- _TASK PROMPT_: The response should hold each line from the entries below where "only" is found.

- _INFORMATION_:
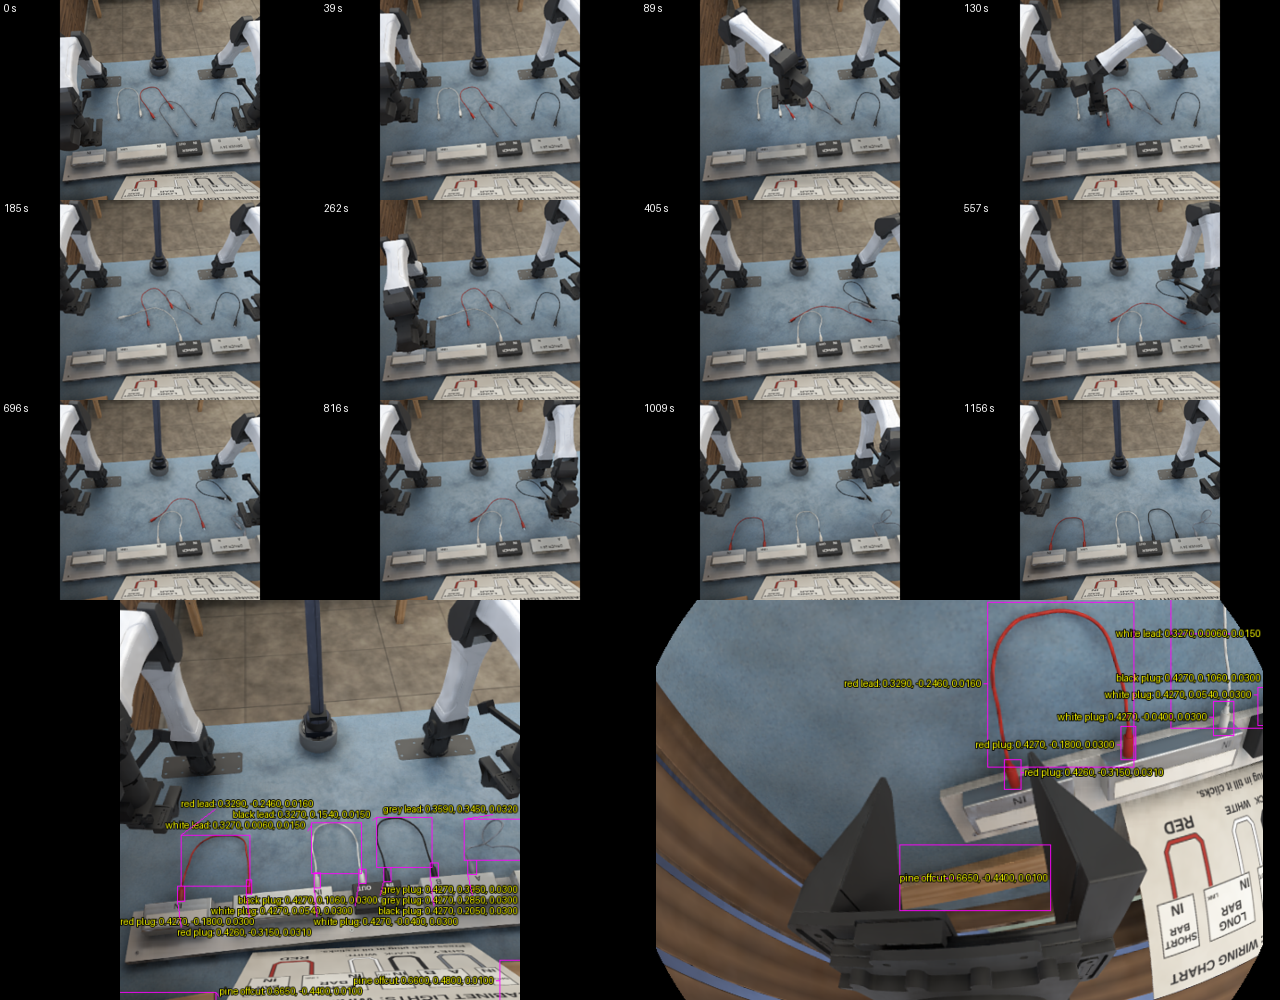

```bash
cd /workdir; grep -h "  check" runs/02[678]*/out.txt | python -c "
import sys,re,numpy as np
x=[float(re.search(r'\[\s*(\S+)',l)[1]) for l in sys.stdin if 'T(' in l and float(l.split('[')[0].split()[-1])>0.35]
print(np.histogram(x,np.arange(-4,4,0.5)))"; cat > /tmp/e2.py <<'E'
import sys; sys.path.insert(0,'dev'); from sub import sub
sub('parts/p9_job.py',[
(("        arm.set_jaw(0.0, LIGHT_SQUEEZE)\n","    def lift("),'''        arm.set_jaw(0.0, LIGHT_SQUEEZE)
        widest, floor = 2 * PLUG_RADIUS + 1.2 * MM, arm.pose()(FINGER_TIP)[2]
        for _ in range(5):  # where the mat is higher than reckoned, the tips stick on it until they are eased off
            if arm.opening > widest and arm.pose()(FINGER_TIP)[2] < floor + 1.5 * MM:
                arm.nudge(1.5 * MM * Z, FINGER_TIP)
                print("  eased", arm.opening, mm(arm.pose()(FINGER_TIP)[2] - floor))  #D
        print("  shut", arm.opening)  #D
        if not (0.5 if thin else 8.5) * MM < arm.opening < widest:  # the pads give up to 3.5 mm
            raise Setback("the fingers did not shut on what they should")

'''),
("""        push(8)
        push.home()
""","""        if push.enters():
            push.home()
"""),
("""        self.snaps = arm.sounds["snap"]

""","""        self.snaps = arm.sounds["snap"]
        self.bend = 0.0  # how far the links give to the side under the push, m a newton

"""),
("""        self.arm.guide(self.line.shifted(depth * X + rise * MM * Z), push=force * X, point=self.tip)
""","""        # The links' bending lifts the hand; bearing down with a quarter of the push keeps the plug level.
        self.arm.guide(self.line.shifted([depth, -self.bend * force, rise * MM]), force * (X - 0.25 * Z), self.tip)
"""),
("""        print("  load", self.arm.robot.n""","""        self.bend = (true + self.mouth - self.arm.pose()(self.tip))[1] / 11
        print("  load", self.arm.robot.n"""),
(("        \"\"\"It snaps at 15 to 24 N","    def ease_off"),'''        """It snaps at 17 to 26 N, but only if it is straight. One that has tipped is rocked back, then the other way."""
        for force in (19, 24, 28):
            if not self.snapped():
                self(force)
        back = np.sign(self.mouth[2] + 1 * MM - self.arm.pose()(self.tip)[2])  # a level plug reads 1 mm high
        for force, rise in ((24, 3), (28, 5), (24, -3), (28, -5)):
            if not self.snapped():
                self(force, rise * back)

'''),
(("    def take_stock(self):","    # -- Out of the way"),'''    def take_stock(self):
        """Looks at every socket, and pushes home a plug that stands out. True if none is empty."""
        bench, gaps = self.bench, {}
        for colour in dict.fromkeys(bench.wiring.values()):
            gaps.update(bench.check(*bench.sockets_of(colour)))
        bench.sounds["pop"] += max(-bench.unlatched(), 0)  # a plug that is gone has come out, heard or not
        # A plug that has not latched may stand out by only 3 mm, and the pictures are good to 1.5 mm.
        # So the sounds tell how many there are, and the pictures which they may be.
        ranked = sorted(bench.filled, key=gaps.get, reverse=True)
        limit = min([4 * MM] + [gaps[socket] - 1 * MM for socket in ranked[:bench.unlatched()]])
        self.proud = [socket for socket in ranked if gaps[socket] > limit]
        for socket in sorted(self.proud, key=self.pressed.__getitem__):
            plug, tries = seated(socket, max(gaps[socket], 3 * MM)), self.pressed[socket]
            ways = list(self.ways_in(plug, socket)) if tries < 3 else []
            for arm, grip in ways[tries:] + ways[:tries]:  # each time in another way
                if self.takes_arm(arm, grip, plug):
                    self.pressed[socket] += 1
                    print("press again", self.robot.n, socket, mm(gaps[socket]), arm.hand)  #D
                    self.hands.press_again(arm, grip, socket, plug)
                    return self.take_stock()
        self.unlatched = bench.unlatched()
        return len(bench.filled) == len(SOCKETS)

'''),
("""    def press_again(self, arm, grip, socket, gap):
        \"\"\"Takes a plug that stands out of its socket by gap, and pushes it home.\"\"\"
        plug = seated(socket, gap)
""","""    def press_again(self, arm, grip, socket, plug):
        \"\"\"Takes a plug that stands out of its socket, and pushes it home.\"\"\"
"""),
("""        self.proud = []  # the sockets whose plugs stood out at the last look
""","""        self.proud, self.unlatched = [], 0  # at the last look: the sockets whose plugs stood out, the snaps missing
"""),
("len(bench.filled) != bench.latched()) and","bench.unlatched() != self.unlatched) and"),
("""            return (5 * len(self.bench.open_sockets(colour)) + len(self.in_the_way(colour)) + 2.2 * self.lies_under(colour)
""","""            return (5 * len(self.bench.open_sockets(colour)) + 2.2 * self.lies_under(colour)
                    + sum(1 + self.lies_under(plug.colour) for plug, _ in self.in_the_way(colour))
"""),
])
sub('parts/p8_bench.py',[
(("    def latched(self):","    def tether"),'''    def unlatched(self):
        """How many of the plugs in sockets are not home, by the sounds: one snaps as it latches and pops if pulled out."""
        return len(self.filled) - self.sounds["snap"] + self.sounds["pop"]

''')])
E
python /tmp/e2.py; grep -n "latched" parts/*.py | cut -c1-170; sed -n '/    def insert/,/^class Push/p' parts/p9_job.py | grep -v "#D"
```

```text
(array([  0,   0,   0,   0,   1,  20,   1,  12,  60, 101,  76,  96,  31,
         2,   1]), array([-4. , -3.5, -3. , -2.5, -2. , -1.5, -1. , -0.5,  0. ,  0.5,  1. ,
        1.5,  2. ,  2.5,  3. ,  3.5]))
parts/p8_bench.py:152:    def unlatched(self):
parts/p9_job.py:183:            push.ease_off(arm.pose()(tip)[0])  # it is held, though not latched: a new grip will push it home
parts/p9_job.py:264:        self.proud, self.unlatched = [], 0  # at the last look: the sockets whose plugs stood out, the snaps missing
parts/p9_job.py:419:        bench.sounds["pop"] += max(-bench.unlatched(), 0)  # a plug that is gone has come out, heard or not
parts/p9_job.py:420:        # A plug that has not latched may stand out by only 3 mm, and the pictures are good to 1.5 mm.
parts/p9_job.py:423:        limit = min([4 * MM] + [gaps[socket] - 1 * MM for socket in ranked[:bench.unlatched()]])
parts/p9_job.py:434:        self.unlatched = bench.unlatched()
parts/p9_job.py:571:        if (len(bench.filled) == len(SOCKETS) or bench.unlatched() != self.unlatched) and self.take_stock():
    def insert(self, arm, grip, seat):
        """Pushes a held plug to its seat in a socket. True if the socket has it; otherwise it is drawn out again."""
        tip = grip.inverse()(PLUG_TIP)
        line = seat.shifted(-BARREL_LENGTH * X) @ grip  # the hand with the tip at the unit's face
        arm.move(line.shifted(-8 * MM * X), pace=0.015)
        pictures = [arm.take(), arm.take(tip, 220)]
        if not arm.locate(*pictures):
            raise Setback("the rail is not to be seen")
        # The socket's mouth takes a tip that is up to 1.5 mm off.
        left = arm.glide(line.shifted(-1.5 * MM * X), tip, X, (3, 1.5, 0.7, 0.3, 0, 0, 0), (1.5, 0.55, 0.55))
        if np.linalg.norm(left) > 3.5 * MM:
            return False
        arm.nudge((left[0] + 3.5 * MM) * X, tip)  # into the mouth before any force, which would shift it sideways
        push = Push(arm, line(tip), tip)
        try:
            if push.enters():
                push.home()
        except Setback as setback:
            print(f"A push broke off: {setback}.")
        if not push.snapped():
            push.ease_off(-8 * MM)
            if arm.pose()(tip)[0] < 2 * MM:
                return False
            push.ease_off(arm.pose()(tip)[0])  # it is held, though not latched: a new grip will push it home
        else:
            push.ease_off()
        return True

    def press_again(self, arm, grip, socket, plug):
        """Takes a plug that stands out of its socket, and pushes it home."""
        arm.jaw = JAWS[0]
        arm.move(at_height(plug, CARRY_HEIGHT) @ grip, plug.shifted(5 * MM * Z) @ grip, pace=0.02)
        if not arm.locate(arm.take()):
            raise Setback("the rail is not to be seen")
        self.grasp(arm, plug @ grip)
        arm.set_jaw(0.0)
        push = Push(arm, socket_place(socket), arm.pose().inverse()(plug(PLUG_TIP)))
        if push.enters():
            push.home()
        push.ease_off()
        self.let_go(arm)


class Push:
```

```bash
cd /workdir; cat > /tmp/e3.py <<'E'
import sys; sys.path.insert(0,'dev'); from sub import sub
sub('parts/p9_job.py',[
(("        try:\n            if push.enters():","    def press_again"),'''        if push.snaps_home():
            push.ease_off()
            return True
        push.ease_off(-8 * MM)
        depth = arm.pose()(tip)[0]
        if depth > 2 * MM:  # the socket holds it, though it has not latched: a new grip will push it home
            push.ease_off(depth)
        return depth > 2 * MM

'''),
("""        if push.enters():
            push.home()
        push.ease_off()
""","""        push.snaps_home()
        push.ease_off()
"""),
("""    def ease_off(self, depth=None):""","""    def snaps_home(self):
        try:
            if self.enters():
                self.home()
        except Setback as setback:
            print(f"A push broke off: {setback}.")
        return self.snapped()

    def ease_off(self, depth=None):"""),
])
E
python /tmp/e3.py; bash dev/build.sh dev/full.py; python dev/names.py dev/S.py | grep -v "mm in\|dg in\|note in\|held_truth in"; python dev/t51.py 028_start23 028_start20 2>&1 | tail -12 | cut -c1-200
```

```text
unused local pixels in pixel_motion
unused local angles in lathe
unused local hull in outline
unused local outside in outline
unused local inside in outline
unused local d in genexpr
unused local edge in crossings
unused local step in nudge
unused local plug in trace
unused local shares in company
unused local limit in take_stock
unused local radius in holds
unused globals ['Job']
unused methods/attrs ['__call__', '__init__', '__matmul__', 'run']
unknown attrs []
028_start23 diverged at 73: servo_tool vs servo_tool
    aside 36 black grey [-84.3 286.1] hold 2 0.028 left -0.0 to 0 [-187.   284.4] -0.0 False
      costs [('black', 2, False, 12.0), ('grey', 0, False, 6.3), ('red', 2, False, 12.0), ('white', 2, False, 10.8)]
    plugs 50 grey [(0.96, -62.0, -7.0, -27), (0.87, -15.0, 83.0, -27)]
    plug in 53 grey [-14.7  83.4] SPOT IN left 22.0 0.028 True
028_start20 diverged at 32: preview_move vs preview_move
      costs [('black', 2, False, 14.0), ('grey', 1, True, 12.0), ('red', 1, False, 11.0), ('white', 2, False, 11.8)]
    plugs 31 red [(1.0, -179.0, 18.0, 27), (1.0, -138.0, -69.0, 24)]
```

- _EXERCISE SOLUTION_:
(("        \"\"\"It snaps at 15 to 24 N","    def ease_off"),'''        """It snaps at 17 to 26 N, but only if it is straight. One that has tipped is rocked back, then the other way."""
        # A plug that has not latched may stand out by only 3 mm, and the pictures are good to 1.5 mm.
parts/p9_job.py:420:        # A plug that has not latched may stand out by only 3 mm, and the pictures are good to 1.5 mm.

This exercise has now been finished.